A Patient-Centered Approach: Treatment Strategies for Progression and Intolerance in R/R CLL - Episode 9
Panelists discuss how lisocabtagene maraleucel (liso-cel) CAR T-cell therapy shows promise in heavily pretreated CLL patients, particularly younger patients with high-risk disease features who can achieve durable remissions.

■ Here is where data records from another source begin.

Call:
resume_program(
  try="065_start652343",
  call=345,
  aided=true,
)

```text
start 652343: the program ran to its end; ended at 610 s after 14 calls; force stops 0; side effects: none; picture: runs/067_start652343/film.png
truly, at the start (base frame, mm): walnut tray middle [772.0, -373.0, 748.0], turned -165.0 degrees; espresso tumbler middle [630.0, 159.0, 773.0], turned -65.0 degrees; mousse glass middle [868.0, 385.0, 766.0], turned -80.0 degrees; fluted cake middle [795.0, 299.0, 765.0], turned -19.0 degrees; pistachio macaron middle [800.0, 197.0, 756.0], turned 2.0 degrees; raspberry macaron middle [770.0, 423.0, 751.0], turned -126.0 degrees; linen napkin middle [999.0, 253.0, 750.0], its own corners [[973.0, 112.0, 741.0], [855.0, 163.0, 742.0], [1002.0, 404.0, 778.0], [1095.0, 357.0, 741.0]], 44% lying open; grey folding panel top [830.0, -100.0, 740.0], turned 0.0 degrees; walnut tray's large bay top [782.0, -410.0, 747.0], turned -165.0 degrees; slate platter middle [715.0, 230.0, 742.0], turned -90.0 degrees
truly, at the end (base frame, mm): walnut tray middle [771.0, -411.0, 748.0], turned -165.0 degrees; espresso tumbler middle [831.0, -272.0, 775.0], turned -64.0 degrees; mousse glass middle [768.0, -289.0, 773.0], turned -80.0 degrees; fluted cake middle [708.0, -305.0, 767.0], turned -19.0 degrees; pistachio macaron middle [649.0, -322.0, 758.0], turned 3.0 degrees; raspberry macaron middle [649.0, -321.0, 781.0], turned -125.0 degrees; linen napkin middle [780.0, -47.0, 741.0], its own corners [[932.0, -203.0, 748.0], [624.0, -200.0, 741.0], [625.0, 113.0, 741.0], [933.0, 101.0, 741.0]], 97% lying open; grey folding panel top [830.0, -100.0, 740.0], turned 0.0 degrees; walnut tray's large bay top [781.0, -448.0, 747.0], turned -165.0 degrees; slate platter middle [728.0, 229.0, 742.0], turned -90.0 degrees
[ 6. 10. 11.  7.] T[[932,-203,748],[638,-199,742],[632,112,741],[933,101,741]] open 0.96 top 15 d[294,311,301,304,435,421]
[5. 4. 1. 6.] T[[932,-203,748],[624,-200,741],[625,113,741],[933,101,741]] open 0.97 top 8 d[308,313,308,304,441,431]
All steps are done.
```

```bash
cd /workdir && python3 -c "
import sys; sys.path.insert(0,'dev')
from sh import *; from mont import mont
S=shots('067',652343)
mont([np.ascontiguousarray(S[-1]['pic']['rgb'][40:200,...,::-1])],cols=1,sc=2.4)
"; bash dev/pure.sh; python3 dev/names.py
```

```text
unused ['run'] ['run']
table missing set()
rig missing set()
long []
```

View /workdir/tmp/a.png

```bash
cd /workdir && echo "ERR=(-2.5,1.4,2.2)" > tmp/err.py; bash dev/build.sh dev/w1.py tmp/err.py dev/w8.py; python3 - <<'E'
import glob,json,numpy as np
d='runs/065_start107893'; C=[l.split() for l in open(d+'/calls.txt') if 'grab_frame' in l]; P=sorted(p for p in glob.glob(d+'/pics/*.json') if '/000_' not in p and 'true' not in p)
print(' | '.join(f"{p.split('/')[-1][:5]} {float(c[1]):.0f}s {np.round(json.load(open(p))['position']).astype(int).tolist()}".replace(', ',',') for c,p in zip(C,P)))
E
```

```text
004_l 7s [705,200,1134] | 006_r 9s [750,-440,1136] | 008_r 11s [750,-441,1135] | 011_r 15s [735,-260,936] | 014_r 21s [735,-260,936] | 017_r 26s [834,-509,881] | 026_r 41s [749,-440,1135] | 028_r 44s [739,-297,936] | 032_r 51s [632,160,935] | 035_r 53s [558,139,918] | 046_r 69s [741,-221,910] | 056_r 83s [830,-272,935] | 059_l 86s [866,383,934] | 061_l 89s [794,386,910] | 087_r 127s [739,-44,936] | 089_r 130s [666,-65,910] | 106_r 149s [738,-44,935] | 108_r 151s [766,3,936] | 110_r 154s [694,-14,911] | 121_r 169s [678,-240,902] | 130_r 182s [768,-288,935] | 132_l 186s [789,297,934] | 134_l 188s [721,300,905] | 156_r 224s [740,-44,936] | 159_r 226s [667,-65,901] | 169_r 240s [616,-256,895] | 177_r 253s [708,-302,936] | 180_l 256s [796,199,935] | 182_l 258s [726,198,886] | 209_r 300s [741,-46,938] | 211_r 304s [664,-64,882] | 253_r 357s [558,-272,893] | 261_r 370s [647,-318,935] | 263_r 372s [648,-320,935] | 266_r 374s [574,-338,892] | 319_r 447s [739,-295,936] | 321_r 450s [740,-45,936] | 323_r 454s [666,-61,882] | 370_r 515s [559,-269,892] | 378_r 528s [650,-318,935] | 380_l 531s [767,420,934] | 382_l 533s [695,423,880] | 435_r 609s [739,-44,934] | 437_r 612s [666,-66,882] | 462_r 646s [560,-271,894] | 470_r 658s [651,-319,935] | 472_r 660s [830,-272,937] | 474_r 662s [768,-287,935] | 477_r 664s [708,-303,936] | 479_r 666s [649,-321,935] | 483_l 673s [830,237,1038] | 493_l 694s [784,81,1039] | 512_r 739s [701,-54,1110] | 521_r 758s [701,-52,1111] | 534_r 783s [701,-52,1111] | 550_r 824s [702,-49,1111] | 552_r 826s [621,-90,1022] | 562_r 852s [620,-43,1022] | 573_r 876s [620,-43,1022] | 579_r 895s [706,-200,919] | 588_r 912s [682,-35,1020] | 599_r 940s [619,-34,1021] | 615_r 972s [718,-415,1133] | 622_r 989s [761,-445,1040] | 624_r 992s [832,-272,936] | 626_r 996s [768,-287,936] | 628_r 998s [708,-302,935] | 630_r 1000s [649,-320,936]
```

CAR-T Cell Therapy in CLL Management
Lisocabtagene maraleucel (liso-cel) received FDA approval based on the TRANSCEND CLL 004 trial, which studied patients with at least two prior therapies including both covalent BTK and BCL-2 inhibitors. The trial demonstrated overall response rates around 40% with 22% complete responses and notable rates of undetectable minimal residual disease. CAR-T therapy selection requires careful consideration of patient age, fitness level, and disease characteristics. While CLL predominantly affects older patients, younger patients with high-risk features who have exhausted targeted therapies represent ideal candidates due to the potential for durable complete remissions extending beyond ten years in some cases. Recent data suggest that BTK inhibitor bridging therapy may improve CAR-T cell outcomes, with ibrutinib showing particular promise in enhancing T-cell function and CAR-T efficacy. Patient selection factors including disease bulk (lymph nodes under 5 cm associated with better responses) and timing of CAR-T referral relative to disease control are important considerations for optimizing outcomes.